SASA‘nın borsada da değerli bir yatırım aracı olduğunu belirten Dr. Şeker, yatırımcılara uzun vadeli düşünmeleri tavsiyesinde bulunuyor. SASA hisselerinin son 8 yılda 1’e 200’den fazla arttığını dile getiren Şeker, bu başarının yatırımcıların sabrı ve uzun vadeli düşüncesi sayesinde mümkün olduğunu vurguluyor.
Öte yandan, Adana Yumurtalık’ta Türkiye’nin en büyük petrokimya tesisini kurmayı planlayan SASA, bu yatırım ile ülkenin petrokimya alanındaki dışa bağımlılığını azaltmayı hedefliyor. Dr. Şeker, Yumurtalık’taki yatırımın yaklaşık 10 yıl süreceğini ve Türkiye‘nin cari açığına 5 milyar dolar katkı sağlamayı amaçladıklarını belirtiyor.
Bu büyük projelerin yanı sıra, SASA‘nın geri dönüşüm ve yenilenebilir enerji alanındaki yatırımları da dikkat çekiyor. Gaziantep‘te halı ipliği tesislerinde gerçekleştirilen çalışmalar ve Merinos fabrikası içerisinde başlatılan şişe cipsi üretim tesisinin inşaatı, şirketin sürdürülebilir ve çevre dostu üretim anlayışını ön plana çıkarıyor. Bu yatırımların toplam değeri, 240 milyon doların üzerinde olup, 2025 yılının ilk çeyreğinde faaliyete geçmesi bekleniyor. SASA, bu tesislerle günlük yaklaşık 900 ton şişe cipsi ve tekstil cipsi üretim kapasitesine sahip olacak, bu da Gaziantep‘teki en büyük yatırım olma özelliğini taşıyor.
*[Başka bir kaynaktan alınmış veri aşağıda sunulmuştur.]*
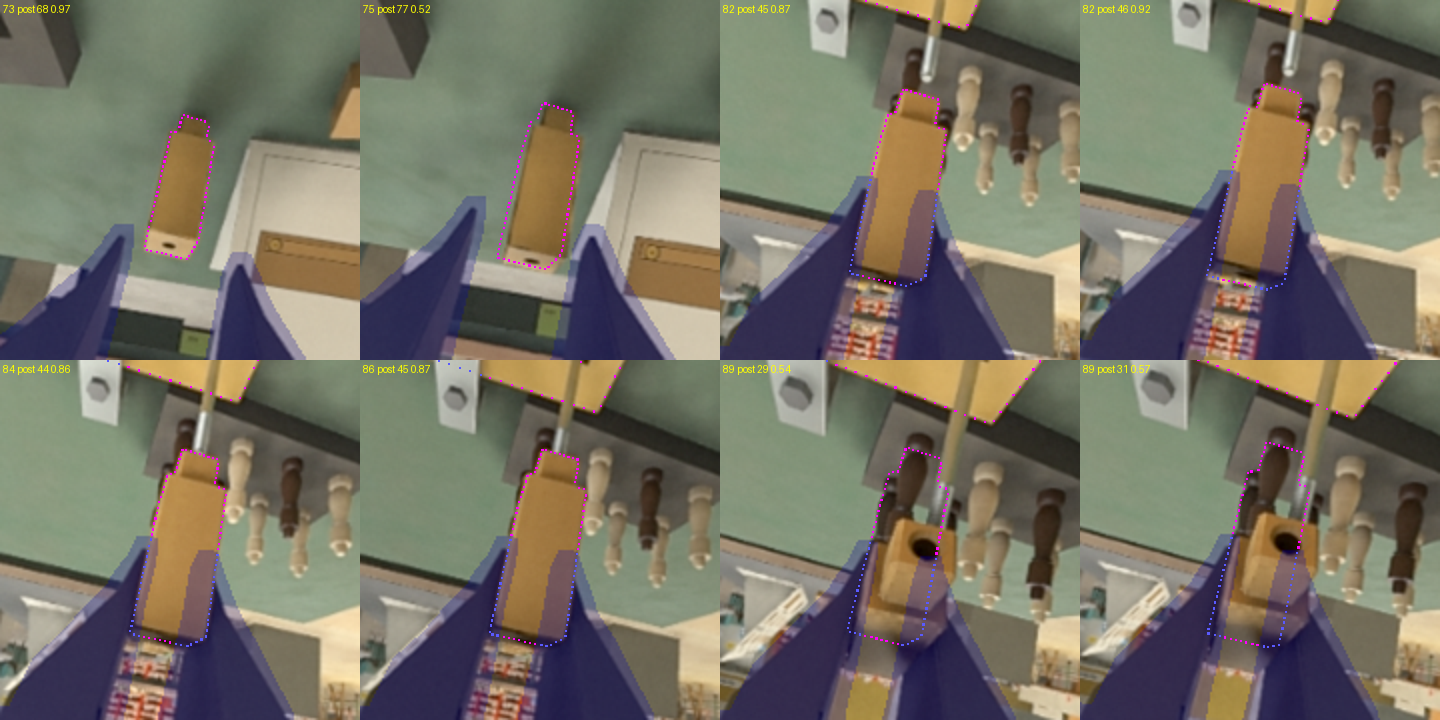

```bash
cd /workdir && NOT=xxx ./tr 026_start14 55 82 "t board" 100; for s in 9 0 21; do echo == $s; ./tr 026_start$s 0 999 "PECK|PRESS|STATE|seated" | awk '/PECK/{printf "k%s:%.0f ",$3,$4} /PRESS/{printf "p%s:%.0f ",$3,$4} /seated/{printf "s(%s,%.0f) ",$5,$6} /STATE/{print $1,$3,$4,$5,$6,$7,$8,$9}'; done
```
Dr. Mehmet Şeker, SASA‘daki iş temposunun yoğunluğundan ve gün boyu yapılan planlamalardan bahsederek, şirketin üretim ve sevkiyat işlemlerini sorunsuz bir şekilde yürütmek için gösterdiği çabaları anlatıyor. Süveyş Kanalı‘nda yaşanan problemler gibi lojistik zorluklara rağmen, Türkiye‘nin ihtiyaç duyduğu ürünleri zamanında sağlama konusundaki kararlılıklarını vurguluyor. Pandemi döneminde bile 3 vardiyalı çalışma sistemini sürdürerek, Türkiye‘nin ihtiyacı olan tüm ürünleri üretip ulaştırdıklarını belirtiyor.
Sektörün gelişimine dair değerlendirmelerde bulunan Dr. Şeker, polyesterin tekstil ürünlerinde pamuğun yerini aldığını ve dünyada giderek daha fazla kullanıldığını ifade ediyor. Polyesterin geri dönüşüm özelliği sayesinde doğaya zarar vermediğini ve önümüzdeki yıllarda da dünyanın en önemli stratejik maddesi olmaya devam edeceğini belirtiyor.
SASA‘nın yaptığı ve planladığı yatırımlar, Türkiye‘nin polyester sektöründeki bağımsızlığını güçlendirirken, aynı zamanda ülke ekonomisine ciddi katkılar sağlamaya devam ediyor. Şirketin sürdürülebilirlik ve yenilenebilir enerjiye yaptığı yatırımlar, çevresel etkinin azaltılması ve kaynakların daha verimli kullanılması yönünde önemli adımlar olarak görülüyor. Bu yatırımların yanı sıra, SASA‘nın ihracat kapasitesini artırma hedefi, Türkiye‘nin dış ticaret dengesine olumlu etkiler yapacak ve ülkenin cari açığının azaltılmasına katkı sağlayacak. SASA, sektördeki lider konumunu pekiştirerek, hem Türkiye ekonomisine hem de küresel polyester pazarına yön vermeye devam edecek gibi görünüyor.